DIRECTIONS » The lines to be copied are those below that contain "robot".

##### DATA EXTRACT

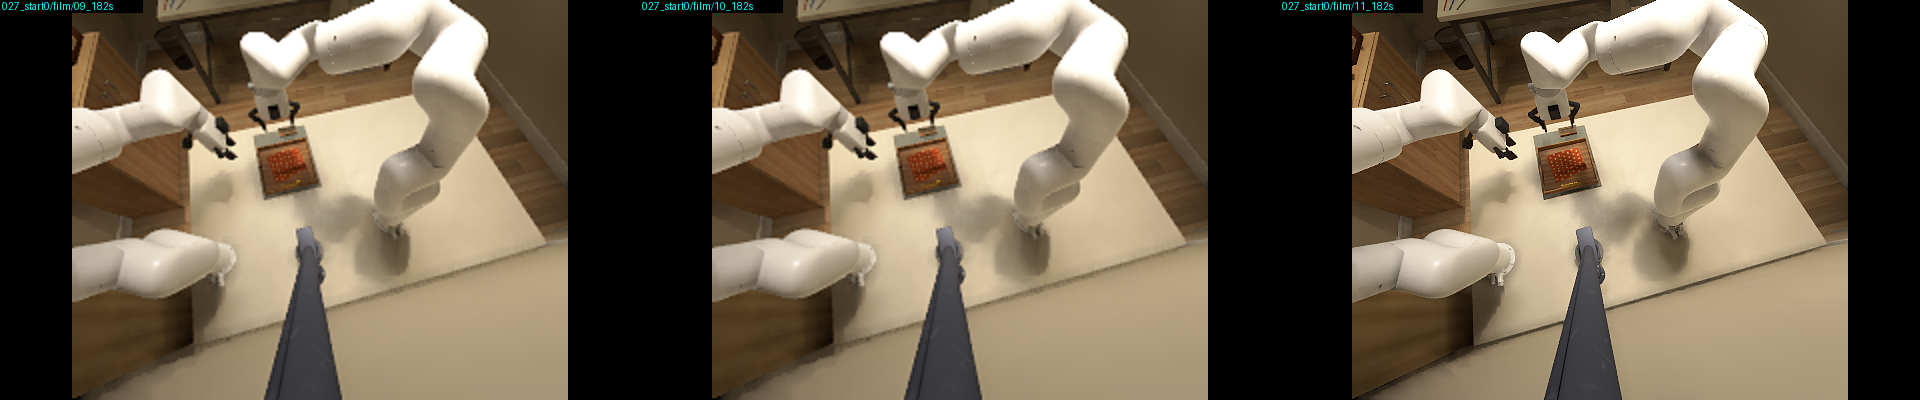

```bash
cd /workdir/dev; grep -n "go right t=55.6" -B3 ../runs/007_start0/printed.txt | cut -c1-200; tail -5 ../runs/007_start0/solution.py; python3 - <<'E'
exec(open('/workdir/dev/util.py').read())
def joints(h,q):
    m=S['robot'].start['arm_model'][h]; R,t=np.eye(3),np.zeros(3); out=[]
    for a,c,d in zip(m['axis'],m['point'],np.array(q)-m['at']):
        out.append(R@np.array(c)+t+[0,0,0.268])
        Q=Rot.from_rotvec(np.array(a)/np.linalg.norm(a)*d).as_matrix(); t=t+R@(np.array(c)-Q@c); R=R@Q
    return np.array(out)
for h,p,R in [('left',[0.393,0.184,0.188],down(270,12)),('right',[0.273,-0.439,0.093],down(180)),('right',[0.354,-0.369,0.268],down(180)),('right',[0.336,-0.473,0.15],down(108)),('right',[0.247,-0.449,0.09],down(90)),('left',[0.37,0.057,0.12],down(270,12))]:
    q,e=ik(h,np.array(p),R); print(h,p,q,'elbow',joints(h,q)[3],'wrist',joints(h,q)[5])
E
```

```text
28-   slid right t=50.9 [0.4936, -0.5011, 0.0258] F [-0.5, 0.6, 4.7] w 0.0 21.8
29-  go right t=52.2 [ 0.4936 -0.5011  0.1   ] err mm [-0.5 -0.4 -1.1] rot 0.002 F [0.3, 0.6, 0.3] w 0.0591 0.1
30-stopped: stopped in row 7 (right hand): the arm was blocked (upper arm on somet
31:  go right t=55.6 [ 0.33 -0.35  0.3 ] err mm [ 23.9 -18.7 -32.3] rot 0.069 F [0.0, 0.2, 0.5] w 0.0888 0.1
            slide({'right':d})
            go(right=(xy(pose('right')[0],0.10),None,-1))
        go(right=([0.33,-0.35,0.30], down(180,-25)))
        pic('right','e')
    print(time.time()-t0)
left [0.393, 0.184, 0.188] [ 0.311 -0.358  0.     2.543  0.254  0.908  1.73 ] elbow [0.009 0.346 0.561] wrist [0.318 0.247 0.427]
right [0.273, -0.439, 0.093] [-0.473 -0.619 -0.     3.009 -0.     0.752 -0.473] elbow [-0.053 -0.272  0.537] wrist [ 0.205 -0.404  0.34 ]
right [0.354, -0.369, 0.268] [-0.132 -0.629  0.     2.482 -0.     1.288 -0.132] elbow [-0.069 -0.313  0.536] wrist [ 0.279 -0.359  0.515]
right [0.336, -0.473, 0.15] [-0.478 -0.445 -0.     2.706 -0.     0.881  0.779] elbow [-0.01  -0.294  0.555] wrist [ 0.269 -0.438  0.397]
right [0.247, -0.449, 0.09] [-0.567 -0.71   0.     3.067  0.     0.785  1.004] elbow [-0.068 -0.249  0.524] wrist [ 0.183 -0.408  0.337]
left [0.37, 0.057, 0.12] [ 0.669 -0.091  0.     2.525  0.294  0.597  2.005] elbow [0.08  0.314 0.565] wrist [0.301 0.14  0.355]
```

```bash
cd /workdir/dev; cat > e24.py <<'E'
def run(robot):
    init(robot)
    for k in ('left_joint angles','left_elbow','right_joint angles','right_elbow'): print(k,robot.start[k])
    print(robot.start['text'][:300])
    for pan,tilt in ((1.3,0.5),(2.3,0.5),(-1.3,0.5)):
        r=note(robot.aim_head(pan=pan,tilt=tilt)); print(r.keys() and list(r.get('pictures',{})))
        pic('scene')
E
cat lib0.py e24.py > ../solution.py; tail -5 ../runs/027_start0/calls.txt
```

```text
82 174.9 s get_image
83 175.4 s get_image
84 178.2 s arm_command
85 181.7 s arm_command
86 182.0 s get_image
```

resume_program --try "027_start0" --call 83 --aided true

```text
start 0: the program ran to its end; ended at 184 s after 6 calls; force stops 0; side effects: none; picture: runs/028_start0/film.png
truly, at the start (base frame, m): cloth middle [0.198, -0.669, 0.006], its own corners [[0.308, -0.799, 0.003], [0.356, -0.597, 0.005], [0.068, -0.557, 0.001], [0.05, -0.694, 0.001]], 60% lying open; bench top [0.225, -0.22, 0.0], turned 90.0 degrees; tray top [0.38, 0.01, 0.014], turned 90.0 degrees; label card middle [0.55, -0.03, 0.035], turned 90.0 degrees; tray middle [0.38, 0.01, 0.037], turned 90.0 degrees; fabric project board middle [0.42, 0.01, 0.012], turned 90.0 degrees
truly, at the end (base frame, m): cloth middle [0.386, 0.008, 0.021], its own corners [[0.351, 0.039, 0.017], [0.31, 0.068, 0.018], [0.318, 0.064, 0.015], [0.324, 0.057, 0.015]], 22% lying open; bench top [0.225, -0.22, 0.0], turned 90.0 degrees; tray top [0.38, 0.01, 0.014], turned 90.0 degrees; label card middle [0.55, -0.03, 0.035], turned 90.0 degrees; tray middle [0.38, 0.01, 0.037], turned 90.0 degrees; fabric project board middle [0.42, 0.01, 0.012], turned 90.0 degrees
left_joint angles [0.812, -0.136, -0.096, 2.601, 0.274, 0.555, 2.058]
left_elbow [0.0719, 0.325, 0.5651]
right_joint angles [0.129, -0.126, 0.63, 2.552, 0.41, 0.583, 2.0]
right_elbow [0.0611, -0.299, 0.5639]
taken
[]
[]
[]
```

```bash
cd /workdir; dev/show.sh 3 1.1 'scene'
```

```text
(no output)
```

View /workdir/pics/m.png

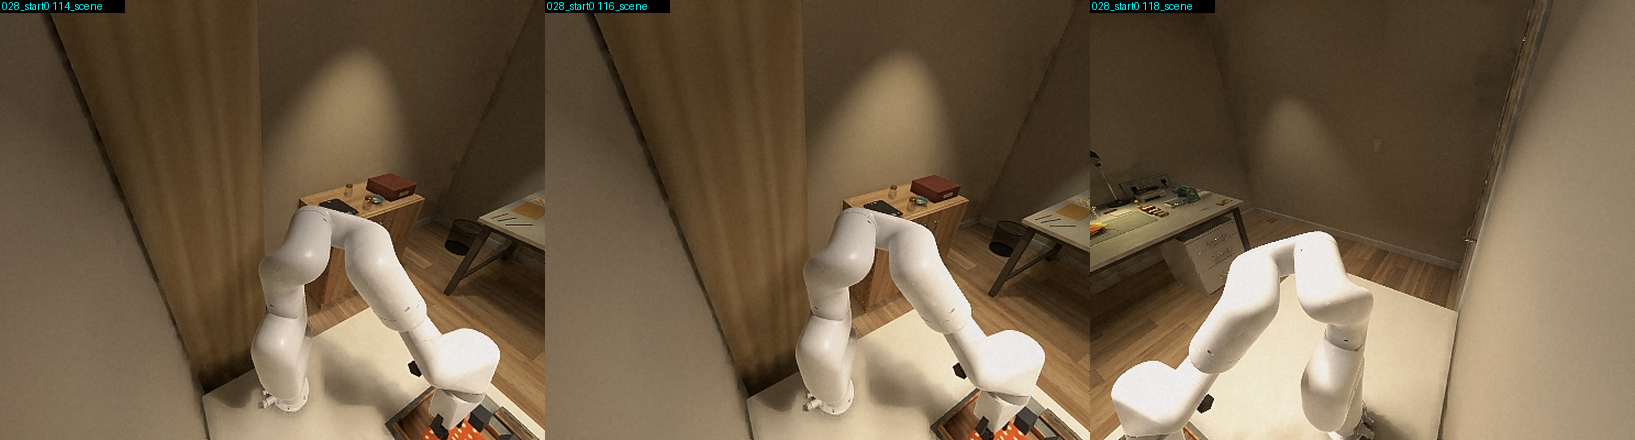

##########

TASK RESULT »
    m=S['robot'].start['arm_model'][h]; R,t=np.eye(3),np.zeros(3); out=[]
def run(robot):
    init(robot)
    for k in ('left_joint angles','left_elbow','right_joint angles','right_elbow'): print(k,robot.start[k])
    print(robot.start['text'][:300])
        r=note(robot.aim_head(pan=pan,tilt=tilt)); print(r.keys() and list(r.get('pictures',{})))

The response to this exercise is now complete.